疾患・特集

炭水化物やアルコールはどのようにして体内で中性脂肪に変身するのか

「中性脂肪を減らすためには、脂っぽい食べ物を控えればいい?」
実は、体内で中性脂肪に変わるのは、油脂類や脂肪を多く含む食べ物ということではなく、「エネルギー源」を含む食べ物が中性脂肪に変わります。では「エネルギー源」は中性脂肪に変わるのでしょうか?

体内に中性脂肪がたまるメカニズム

「中性脂肪を減らすためには、からあげとかドレッシングなどを控えればいいのかしら?」

これは、半分マル、半分バツ。体内で中性脂肪に変わるのは、油脂類や脂肪を多く含む食べ物だけではありません。我々の食物は、こんにゃくなどノンカロリーといわれるもの以外はすべて「エネルギー源」を含んでいます。中性脂肪に変わるのは、この「エネルギー源」です。

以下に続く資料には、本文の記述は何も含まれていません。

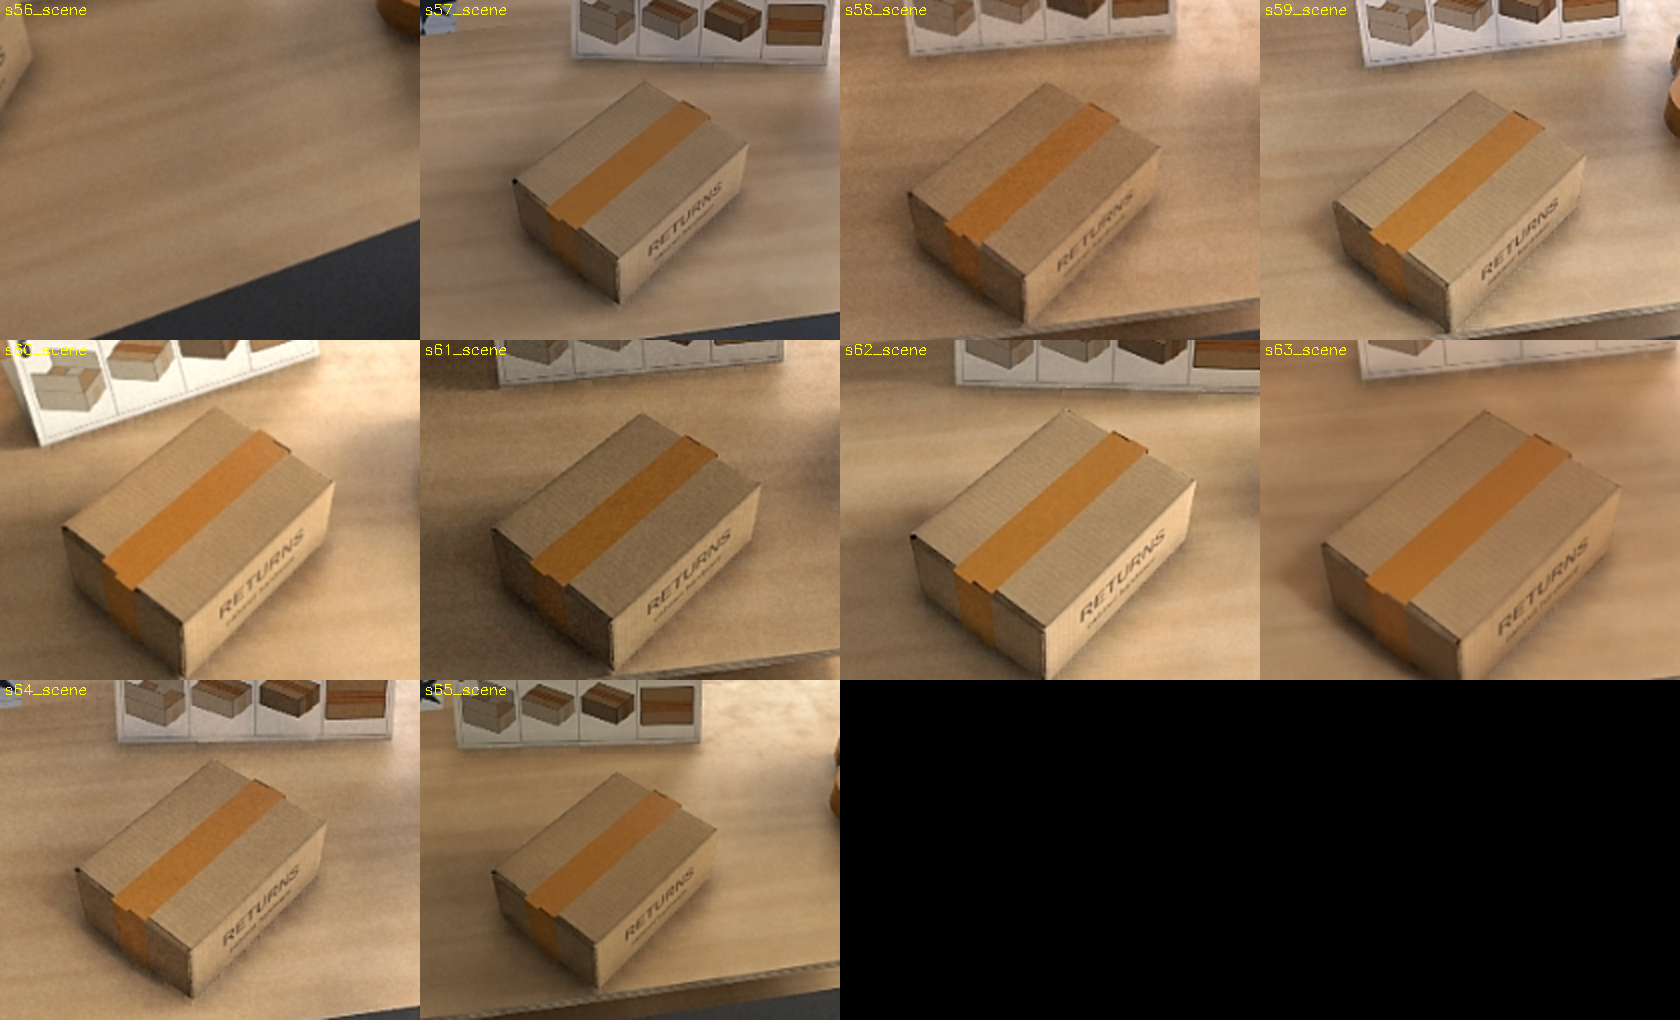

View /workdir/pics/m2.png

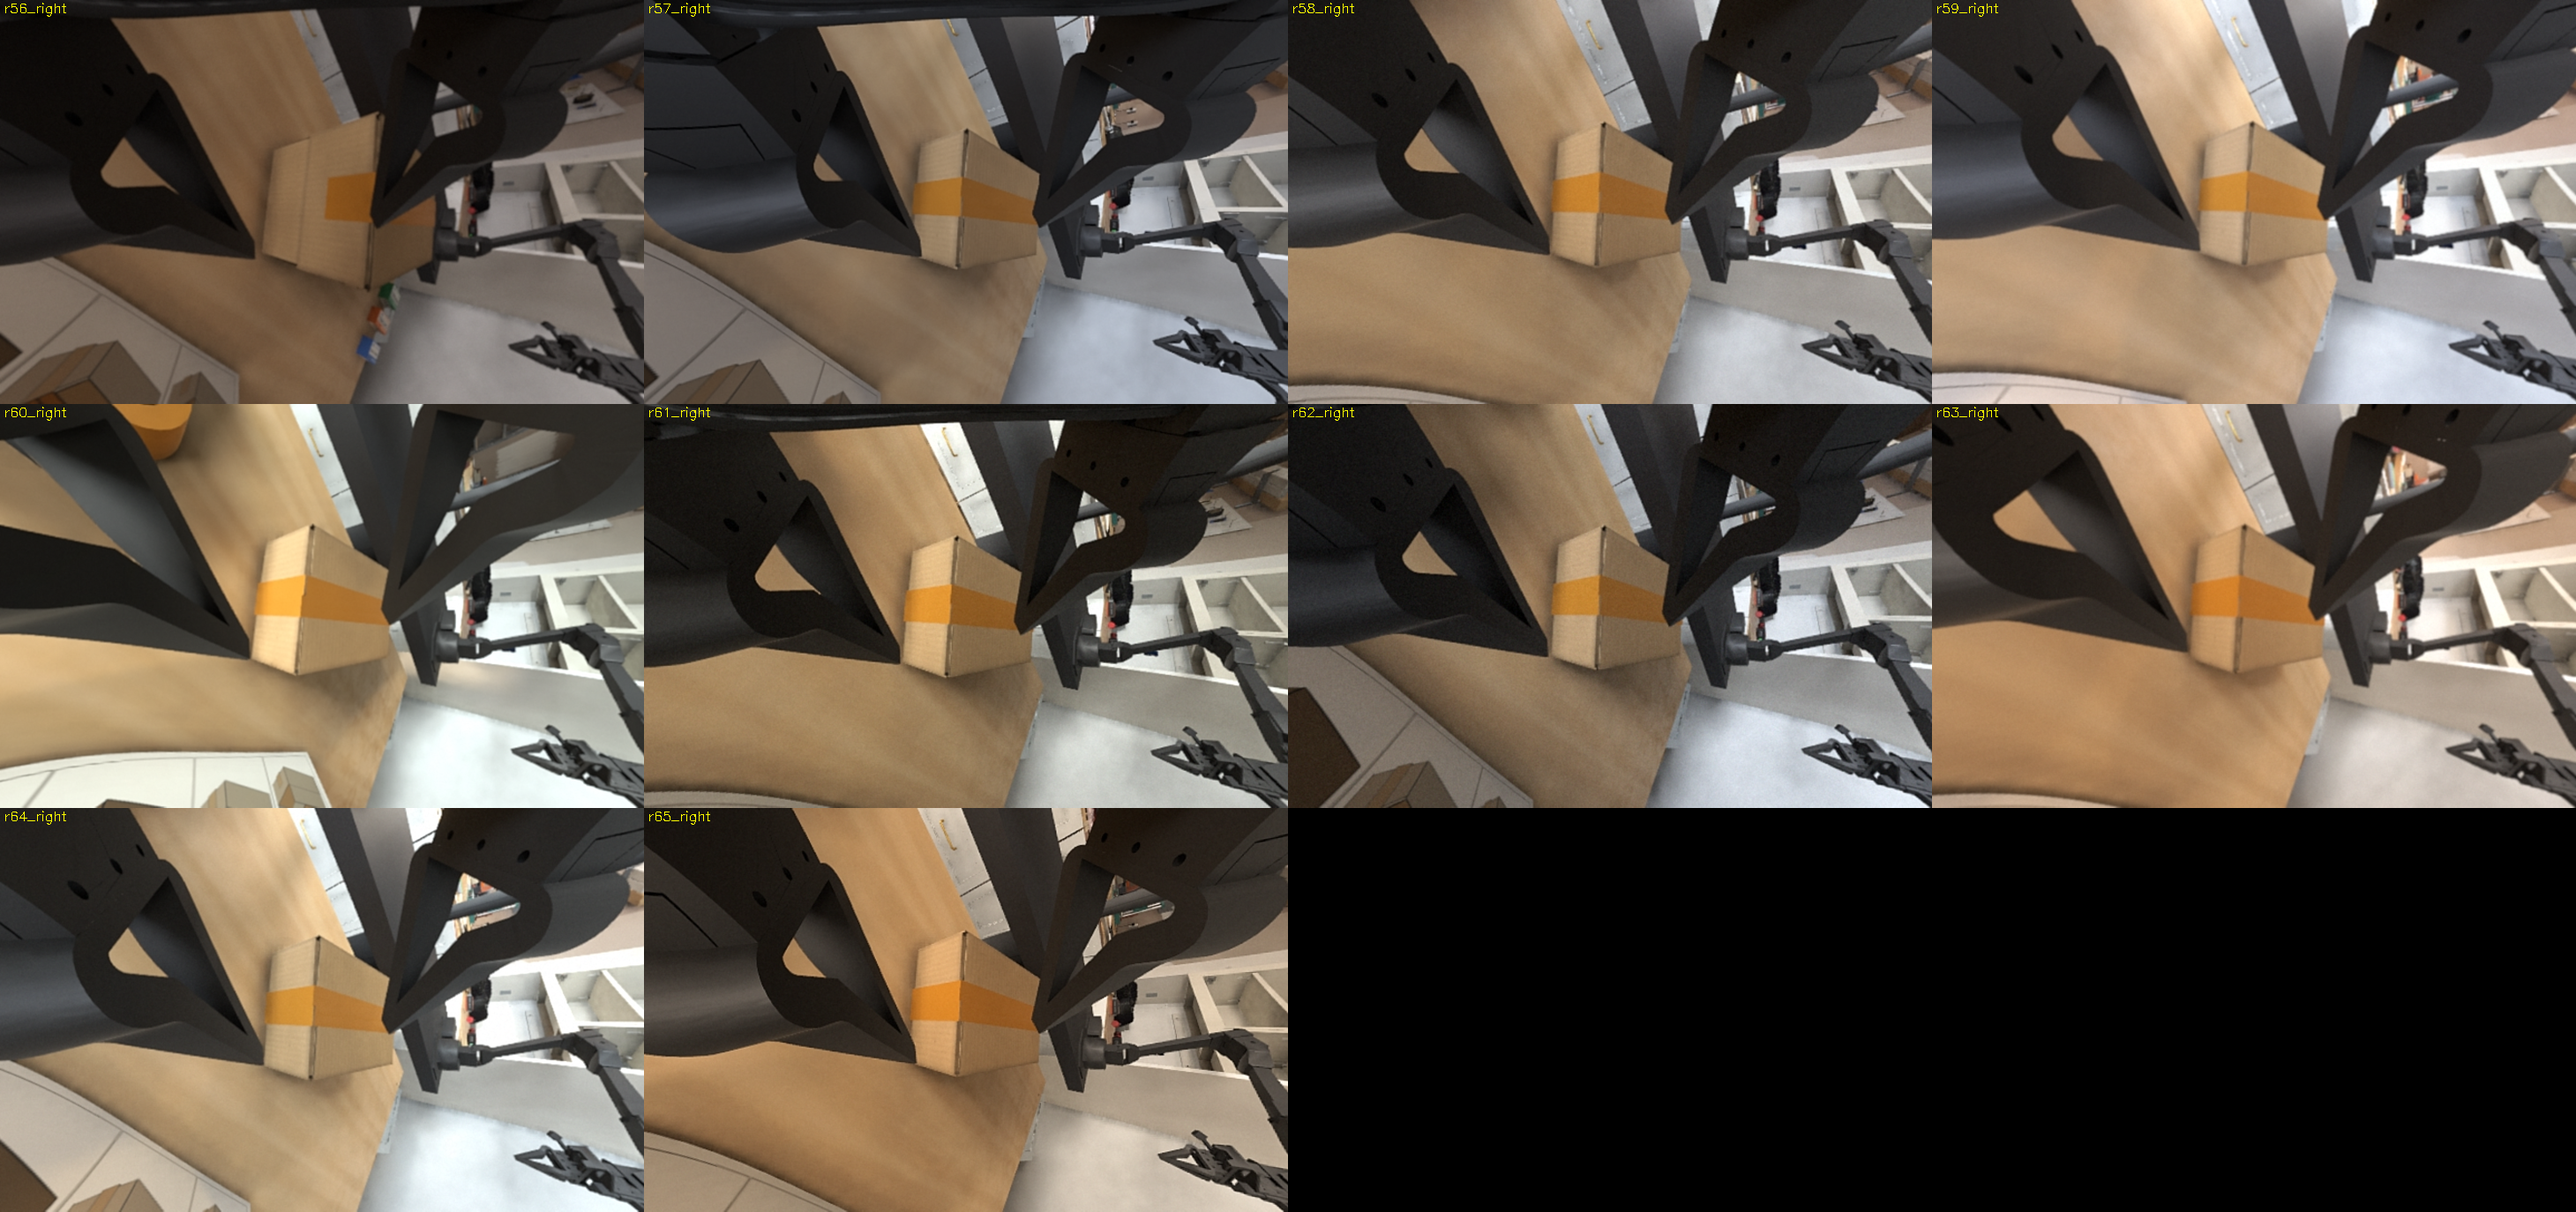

事務職の男性(30代)が1日の活動に必要とするエネルギーは2,200kcal 程度、女性(30代)1,800kcal 程度と言われますが、それ以上に食べてしまった分のエネルギーが中性脂肪として体内に貯えられてしまいます。特に注意しなくてはいけないのが、炭水化物(糖分)、脂肪、アルコールなどエネルギーを多く含む食物。これらが体内でどのように中性脂肪に変わるのか、簡単にまとめてみましょう。

からあげに使われた油

口に入った食べ物は からあげに使われた油 からあげに使われた油
サラダ油大さじ3 360kcal
※実際はもっと多く使います
小腸などから吸収される 脂肪酸とグリセロールに分解して吸収
血液を通ってエネルギー源として使われる 脂肪酸はすぐに使えるエネルギー。アルブミンというたんぱく質と一緒になって血液中を運ばれます。心臓など重要な器官を動かすエネルギー源です。
余った分は… 血液中を全身にある脂肪細胞に運ばれ、細胞の中に貯えられます。

あんまんに含まれる糖分

口に入った食べ物は あんまん あんまんに含まれる糖分
1個 約240kcal
小腸などから吸収される ブドウ糖に分解、吸収
血液を通ってエネルギー源として使われる ブドウ糖(血糖ともいう)は血液によって体中に運ばれ、脳などで活動を行うためのエネルギーとして使われます。
余った分は… 血液中のブドウ糖濃度(血糖値)があがると、「インスリン」という酵素がはたらいて、ブドウ糖を中性脂肪に変えます。中性脂肪は脂肪細胞に貯えられます。

ビールに含まれるアルコール

口に入った食べ物は ビール ビールに含まれるアルコール
大ビン1本 約250kcal
小腸などから吸収される アルコールのまま吸収
血液を通ってエネルギー源として使われる アルコールは肝臓で分解され、最終的には水と二酸化炭素になって排出されます。お酒は結構カロリーが高いのですが、エネルギーとなるのはアルコール以外の成分です。
余った分は… アルコール自体は中性脂肪に変わるわけではありません。しかし、アルコールが分解される際に、脂肪の合成を進める酵素を発生させてしまいます。このため、肝臓で中性脂肪の合成が進んでしまいます。そして、肝臓の中にある脂肪細胞に貯えられていきます。